Kriz ve emekçiler

Sistem meselesi emekçi cephesi için çok önemli bir anahtardır. Sistem bilinci, kalkış olmadan, sulh ve sükûn dönemlerinde dahi emekçi birliğini sağlayabilecek önemeli bir yapıştırıcıdır.

Öyle zamanlar olur ki, emekçiler kapitalist üretim ilişkilerinin baskıladığı ve bilinç dışına attığı tarihsel değeri haiz güçlerinin farkına varır, ayağa kalkarak kendilerini de tüm insanlığı da kurtarır. Ancak böylesi diriliş kendiliğinden değil, ateşleyecek bir kıvılcımla ortaya çıkar. Emeğin diriliş ve insanlığa sunduğu hizmetin harika örneğini Norveç’in İsveç’ten ayrılması aşamasında askeri müdahale ile baskılama girişimi karşısında emekçilerin genel grev tehdidi karşısında gerilemesi ve Norveç’in özgürlüğüne kavuşmasının kansız gerçekleşmesi oluşturur.

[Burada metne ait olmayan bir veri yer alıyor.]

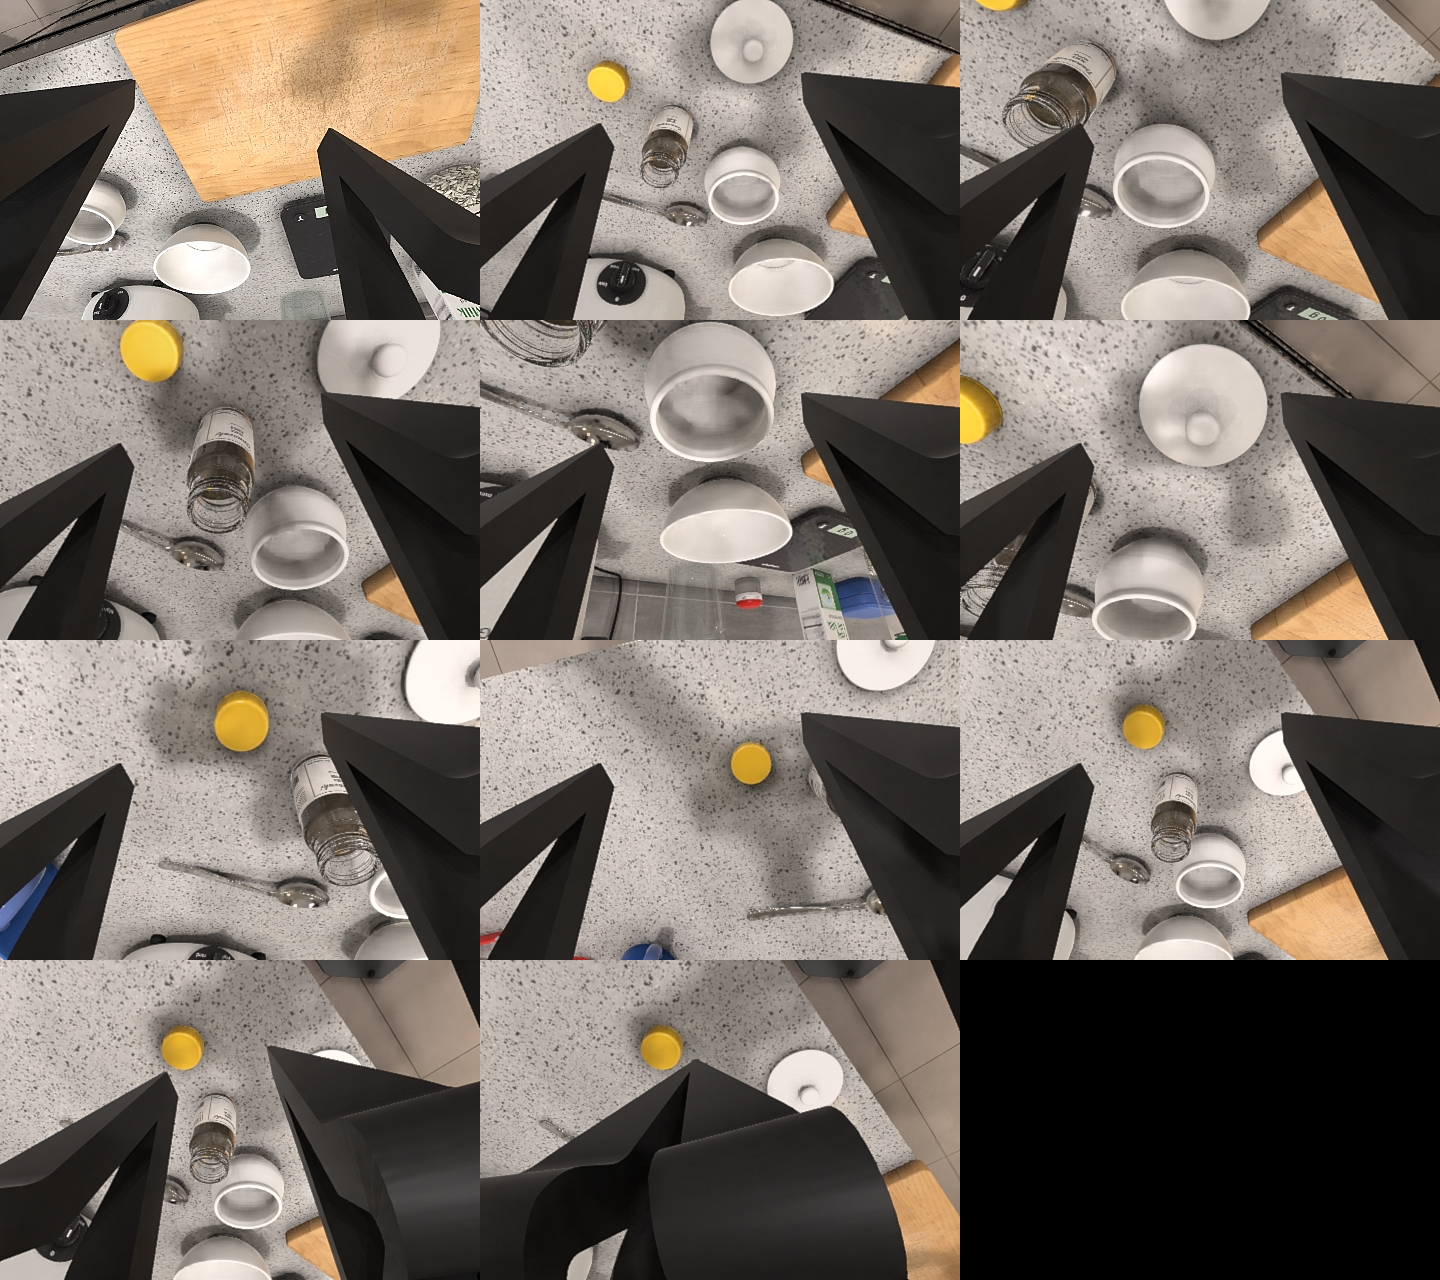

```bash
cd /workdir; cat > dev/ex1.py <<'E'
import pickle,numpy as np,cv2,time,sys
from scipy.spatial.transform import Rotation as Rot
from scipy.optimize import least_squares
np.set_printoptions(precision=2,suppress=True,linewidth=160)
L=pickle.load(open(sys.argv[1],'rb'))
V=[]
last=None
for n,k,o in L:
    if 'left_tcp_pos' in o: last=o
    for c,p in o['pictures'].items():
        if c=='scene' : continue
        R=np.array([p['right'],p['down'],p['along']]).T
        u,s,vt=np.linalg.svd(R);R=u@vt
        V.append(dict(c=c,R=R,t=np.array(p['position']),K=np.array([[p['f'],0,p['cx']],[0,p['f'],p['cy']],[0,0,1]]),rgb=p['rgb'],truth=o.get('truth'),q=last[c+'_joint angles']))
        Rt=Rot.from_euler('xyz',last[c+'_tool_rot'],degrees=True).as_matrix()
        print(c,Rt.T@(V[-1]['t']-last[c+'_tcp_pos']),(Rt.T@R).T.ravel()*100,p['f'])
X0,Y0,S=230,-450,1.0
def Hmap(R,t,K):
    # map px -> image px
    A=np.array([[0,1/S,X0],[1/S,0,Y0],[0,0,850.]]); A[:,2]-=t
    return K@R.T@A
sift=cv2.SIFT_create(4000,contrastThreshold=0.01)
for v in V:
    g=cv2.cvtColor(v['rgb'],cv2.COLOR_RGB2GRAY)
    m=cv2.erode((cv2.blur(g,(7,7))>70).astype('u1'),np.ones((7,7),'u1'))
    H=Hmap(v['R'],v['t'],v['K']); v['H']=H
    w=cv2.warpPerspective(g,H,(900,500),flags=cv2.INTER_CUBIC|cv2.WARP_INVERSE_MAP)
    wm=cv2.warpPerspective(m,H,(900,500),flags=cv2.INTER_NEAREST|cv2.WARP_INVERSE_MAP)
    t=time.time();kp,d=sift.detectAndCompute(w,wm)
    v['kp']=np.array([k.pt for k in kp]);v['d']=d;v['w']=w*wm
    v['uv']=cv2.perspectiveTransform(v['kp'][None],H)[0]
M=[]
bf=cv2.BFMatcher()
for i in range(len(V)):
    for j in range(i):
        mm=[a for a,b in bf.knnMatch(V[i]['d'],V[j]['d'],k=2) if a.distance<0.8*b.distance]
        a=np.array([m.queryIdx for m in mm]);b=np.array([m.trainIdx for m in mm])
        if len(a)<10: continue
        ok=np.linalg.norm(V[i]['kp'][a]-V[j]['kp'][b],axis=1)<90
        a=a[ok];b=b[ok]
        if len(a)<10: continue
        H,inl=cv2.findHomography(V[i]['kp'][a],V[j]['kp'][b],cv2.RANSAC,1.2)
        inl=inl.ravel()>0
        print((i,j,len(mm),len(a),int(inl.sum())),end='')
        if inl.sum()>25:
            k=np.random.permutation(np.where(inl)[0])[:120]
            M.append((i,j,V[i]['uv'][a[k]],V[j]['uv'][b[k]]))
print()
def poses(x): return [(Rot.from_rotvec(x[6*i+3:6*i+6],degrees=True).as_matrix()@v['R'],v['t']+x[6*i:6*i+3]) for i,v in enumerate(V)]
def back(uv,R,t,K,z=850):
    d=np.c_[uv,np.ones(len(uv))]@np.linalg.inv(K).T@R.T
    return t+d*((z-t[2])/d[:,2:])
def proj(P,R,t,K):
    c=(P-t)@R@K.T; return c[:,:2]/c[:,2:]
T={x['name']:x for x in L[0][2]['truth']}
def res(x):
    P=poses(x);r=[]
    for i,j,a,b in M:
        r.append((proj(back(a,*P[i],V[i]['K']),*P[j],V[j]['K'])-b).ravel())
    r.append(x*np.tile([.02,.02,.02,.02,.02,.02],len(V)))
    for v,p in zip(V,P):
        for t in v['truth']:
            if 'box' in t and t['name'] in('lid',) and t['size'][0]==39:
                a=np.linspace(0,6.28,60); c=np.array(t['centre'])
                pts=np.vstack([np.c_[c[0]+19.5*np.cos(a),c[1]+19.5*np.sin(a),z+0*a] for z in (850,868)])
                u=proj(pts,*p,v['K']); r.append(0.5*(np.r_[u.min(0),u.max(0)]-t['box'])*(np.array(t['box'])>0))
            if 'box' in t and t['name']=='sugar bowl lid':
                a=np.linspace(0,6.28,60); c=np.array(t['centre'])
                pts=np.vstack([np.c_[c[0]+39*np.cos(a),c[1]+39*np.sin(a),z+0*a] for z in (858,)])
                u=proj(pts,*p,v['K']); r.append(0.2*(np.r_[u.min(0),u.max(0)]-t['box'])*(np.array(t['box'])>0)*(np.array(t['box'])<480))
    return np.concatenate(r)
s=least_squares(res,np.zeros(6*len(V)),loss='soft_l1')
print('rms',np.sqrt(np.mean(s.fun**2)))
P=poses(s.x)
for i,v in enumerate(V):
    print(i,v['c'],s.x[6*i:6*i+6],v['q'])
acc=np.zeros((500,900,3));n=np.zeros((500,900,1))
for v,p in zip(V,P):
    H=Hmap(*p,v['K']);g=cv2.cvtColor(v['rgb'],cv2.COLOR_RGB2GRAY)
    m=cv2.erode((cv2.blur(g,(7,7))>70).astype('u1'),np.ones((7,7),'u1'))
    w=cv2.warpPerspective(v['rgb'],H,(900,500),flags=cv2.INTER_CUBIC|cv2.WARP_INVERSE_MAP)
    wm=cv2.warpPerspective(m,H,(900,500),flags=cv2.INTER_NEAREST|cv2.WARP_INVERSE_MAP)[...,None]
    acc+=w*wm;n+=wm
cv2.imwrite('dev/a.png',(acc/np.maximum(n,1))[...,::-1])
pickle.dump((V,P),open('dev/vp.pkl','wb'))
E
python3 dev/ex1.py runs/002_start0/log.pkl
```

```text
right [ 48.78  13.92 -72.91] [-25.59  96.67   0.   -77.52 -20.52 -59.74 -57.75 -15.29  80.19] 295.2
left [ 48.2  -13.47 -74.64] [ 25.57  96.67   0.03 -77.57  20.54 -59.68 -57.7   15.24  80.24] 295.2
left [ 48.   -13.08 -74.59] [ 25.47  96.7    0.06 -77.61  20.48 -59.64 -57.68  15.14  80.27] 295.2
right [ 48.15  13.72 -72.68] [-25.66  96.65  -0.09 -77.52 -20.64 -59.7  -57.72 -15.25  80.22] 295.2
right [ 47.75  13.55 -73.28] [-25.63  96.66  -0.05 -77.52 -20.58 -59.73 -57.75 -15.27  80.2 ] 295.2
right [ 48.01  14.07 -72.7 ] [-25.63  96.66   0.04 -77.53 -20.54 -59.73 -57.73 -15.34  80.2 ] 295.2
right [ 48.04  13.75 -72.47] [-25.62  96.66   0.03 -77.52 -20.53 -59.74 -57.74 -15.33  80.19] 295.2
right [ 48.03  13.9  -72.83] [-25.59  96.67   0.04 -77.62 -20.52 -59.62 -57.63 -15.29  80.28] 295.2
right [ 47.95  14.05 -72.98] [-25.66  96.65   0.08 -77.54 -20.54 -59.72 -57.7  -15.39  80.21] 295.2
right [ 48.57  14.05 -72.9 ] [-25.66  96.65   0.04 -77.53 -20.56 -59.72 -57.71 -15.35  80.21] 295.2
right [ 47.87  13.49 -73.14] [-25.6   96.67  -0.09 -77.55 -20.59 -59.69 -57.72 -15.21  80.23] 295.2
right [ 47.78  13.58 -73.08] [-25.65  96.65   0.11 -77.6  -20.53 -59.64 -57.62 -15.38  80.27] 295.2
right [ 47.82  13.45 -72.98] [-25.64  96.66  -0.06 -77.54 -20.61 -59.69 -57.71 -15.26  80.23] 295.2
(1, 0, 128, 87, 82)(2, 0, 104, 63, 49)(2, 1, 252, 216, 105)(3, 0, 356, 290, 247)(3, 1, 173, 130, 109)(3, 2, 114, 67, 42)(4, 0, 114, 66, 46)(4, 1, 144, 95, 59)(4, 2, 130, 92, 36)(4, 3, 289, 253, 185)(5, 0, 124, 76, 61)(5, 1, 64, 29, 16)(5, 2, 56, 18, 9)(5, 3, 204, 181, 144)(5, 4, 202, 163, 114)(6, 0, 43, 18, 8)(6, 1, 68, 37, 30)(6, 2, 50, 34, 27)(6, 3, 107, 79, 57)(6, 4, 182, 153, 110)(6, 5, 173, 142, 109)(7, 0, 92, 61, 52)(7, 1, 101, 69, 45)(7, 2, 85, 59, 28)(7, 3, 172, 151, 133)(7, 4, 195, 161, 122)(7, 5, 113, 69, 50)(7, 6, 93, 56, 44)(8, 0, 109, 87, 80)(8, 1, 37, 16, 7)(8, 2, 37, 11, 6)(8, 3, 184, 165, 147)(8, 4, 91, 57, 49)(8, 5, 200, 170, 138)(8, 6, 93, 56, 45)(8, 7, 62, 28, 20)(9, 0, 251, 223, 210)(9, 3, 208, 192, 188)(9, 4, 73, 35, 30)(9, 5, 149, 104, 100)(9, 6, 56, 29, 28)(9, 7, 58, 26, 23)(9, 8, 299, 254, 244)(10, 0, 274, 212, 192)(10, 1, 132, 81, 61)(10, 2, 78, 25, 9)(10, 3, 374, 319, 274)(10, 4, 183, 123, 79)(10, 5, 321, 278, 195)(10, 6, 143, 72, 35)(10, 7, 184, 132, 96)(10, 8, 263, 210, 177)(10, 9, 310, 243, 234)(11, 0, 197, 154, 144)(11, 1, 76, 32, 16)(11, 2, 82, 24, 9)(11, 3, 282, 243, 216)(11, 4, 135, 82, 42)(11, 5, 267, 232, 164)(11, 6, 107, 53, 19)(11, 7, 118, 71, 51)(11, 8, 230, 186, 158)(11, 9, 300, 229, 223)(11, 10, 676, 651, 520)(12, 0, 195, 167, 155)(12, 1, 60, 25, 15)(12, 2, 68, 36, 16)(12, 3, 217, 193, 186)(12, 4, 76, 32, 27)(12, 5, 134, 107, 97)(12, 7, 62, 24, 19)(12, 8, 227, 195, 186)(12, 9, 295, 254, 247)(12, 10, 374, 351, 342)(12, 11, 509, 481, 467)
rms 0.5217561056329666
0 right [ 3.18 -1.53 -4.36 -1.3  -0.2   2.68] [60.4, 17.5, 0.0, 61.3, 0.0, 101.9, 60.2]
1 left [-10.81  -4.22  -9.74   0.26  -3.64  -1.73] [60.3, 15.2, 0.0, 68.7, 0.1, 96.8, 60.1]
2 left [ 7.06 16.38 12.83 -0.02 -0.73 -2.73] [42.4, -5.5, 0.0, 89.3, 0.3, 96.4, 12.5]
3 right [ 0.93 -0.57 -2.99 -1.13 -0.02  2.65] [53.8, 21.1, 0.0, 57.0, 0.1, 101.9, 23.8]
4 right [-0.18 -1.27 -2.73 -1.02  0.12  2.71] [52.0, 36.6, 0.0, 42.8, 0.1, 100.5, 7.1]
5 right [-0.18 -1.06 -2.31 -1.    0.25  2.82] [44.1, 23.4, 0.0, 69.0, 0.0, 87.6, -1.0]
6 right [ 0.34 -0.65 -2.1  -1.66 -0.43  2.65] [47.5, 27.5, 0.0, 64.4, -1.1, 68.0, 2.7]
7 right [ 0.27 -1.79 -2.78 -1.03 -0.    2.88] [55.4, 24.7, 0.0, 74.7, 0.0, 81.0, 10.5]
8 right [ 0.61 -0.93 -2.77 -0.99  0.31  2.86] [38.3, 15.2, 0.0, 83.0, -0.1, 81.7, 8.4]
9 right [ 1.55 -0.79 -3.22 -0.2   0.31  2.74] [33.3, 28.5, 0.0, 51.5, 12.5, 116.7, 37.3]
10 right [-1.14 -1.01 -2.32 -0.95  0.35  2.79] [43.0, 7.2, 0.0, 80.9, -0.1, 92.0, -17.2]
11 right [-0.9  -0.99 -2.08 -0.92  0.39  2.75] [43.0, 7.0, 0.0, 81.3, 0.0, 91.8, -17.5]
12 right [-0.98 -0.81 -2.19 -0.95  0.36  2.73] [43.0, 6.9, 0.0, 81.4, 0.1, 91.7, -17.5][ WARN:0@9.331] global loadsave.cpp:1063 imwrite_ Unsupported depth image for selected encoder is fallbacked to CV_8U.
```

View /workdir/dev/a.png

Krizler bir fırsattır, fakat kimin için? Bu ifade şimdiye dek kapitalistler için kullanılagelmiştir. Şöyle ki, krizler anlık olumsuzluktur, fakat ilerisi için piyasanın ve işlerin açılması ve karların yükselişi işaretidir. Sermaye için geçerli bu ifadenin emek cephesine verebileceği pay var mıdır? Olabilir, fakat bu paydan sermaye cephesi söz etmez, hatta elinden gelirse, zırnık dahi koklatmaz. Krizi emek cephesinden de tarihsel bir fırsat, hatta avantaj olarak göremez miyiz? Bugün, ortaya koymak ve olabildiğince yanıtlamak istediğim soru bu.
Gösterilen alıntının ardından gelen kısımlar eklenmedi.